I must believe and do that some version of complete wellness will present itself as I cross the finish line. With each race I have run there has been a version of it in there.
I had a minor panic attack as I laid in bed last night gazing through the slats on the blinds in my room. I listened as the rain fell then asked myself if perhaps I had committed to something I am not ready to do. I don’t have to do this.
I felt the tears well up in my eyes then found the whole aspect to what I was feeling quite intriguing. Lets chase this emotion I decided and I jumped down the rabbit hole to explore where this fear was coming from. It is true that I have missed two key runs in preparation for this race due to illness. I am still weak as a result, but the fear that gripped me last night I realized had nothing to do with the actual physical aspect of running. It was the psychological aspect of running that was presenting itself to me. Anyone who runs knows there is an internal battle at times that you must work through.
And for me, because I am allowing a whole host of unfinished issues to rise to the surface during this time, it has taken on something of a life force of its own. Yesterday I covered a big area walking and running. I tried to will my legs to have the strength I needed.
Last night it struck me that this could happen on race day. I could begin to run and find that the legs are just not strong enough to complete the run. I made the decision then that regardless if I have to walk and run I will finish the race. The manner by which I finish it is not important. My strength will have returned. I know this.
I have plotted out the run that I intend to do on Good Friday. I have opted for that date to slip in a long run. It will be 16.5 km in length. I plan to run very early and it will be point to point. I want to leave the car at the finish line then take a taxi to my start point. This is a personal run that I need to do for self. I should have most of my strength back. I think this past week with all the little ‘surprises’ that occurred regarding my physical body a part of me felt as though I was falling apart.
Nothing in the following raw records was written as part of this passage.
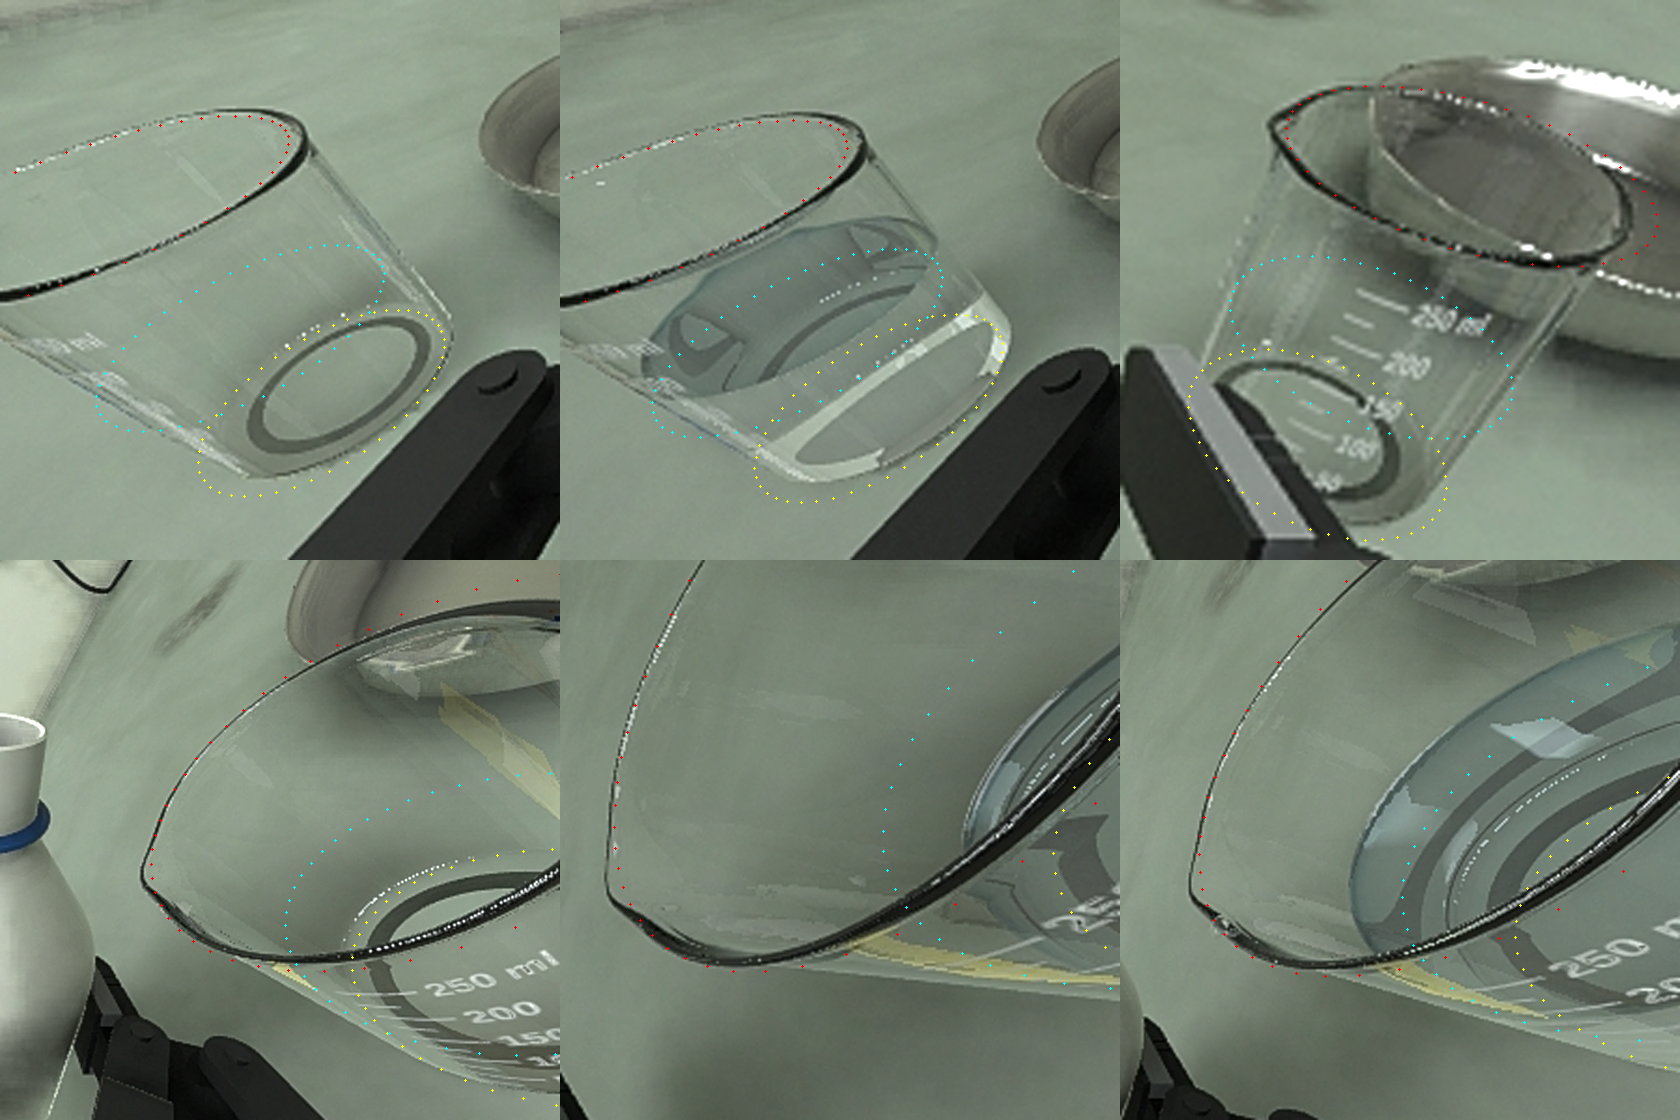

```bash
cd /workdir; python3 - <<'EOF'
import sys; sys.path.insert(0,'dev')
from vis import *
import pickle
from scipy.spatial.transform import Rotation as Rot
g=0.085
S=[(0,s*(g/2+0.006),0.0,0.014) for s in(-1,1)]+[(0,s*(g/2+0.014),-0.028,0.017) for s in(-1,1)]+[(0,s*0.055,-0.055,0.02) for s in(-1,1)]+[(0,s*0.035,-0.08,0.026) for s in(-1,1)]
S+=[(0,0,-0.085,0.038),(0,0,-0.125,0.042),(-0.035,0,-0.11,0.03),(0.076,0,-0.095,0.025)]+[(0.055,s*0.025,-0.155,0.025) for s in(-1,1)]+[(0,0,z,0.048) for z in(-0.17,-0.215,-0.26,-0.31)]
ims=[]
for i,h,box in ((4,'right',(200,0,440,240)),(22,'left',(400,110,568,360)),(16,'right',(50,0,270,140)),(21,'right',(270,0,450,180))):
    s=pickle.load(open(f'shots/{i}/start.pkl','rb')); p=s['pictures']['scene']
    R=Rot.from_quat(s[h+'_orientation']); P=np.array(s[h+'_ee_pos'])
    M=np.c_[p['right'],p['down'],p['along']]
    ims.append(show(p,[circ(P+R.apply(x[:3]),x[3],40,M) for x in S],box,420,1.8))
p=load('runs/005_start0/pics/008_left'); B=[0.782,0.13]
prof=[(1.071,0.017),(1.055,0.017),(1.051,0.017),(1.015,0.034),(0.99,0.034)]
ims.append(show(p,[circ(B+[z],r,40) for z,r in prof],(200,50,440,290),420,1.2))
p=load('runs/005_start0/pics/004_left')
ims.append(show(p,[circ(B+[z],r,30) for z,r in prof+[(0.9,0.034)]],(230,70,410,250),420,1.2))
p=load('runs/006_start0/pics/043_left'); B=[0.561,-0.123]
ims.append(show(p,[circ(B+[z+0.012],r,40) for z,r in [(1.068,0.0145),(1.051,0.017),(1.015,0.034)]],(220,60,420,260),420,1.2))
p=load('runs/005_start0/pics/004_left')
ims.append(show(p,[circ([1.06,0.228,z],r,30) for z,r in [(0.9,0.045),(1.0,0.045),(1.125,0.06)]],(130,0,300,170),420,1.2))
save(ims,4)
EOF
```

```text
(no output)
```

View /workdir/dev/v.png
And as the hour approached 1:00 AM I smiled at the notion that I was ‘falling apart’. No I decided. I was simply evolving. Sometimes growth is painful. And in the dark of morning I envisioned myself as a female hulk shedding all my inhibitions.
The mission will move forward as planned but I must say it has taken some interesting turns as of late. I am now at work and humming along on four hours sleep and I must say it is a fabulous looking day so far. I did sleep yesterday afternoon so I am not complete wired for sound…at least not yet.
A great Monday to all of you.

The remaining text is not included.